New CDC Study: About 1 in 5 Deaths is Due to Injury
The injury death rate among children dropped nearly 30 percent over the last decade. However, injury is still the #1 cause of death among children. Common causes of deaths from child injuries include motor vehicle crashes, suffocation, drowning, poisoning, fires and burns, and falls.

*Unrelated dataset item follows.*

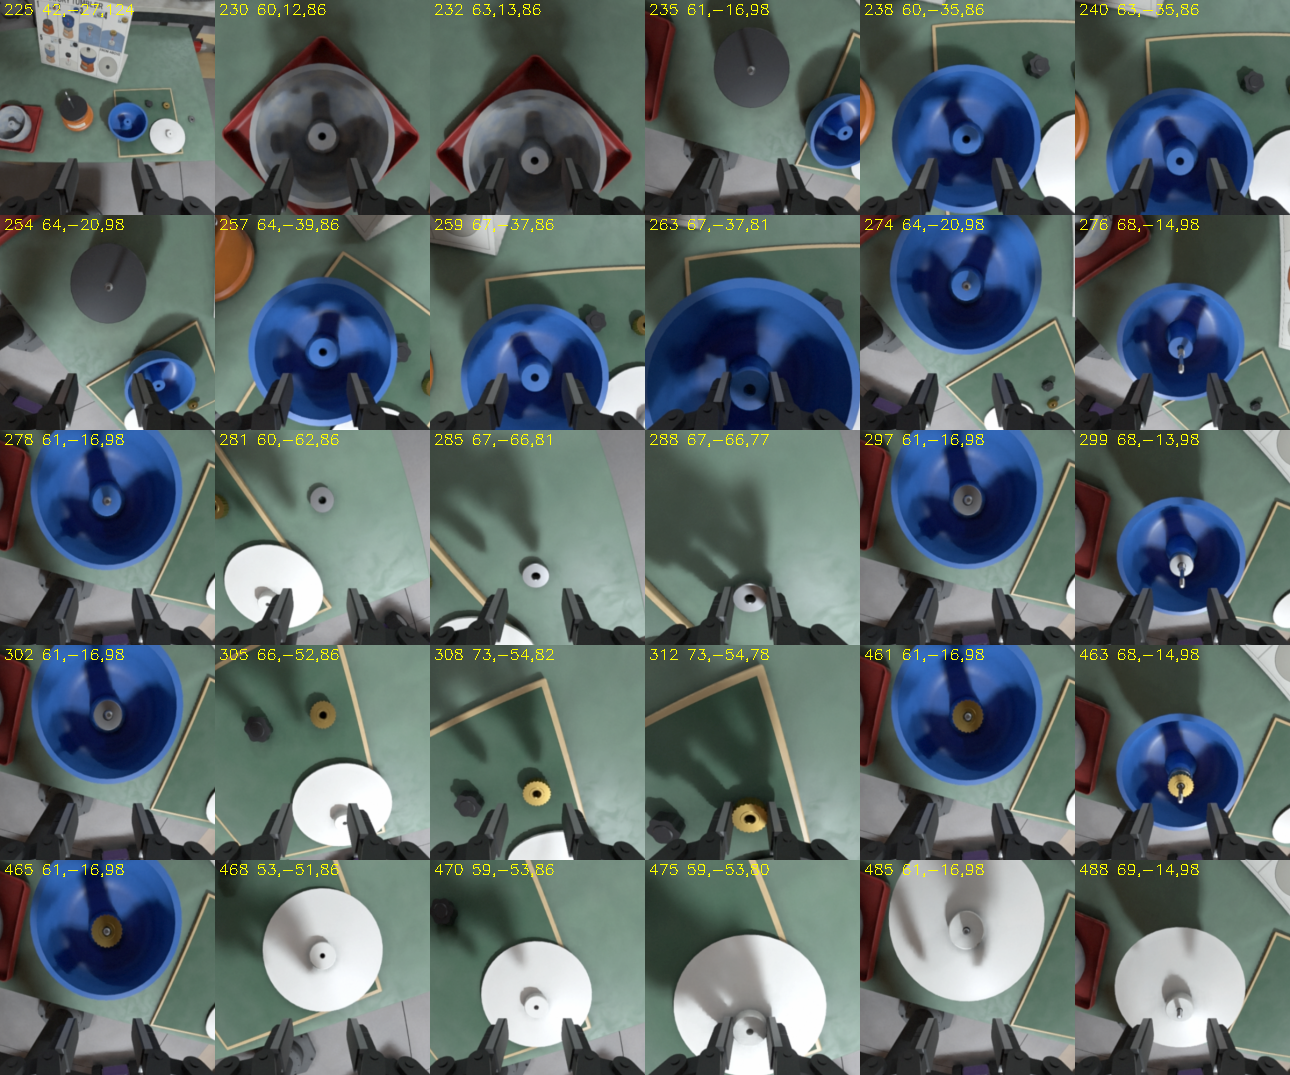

Though rates for most causes of child injuries have been declining, suffocation rates are on the rise, driven by a 54 percent increase in reported cases among infants less than one year old. Poisoning death rates also went up, largely due to a 91 percent increase in deaths among teens aged 15-19 that were mainly caused by prescription drug overdoses.
How can parents and caregivers help prevent children from being fatally injured?
Most injuries are preventable. CDC has prevention tips for six leading causes of injury, as well as resources for parents and caregivers to help them protect the children they love.
Prevention tips include the following:
- Make sure infants sleep alone; placed on their backs on a firm surface.
- Don’t put loose bedding or soft toys in crib. (Learn more about safe sleeping at Baby Sleep Myths.)
- Be sure crib meets safety standards. (Learn more at www.cpsc.gov)
- Keep medicines away from children and teens.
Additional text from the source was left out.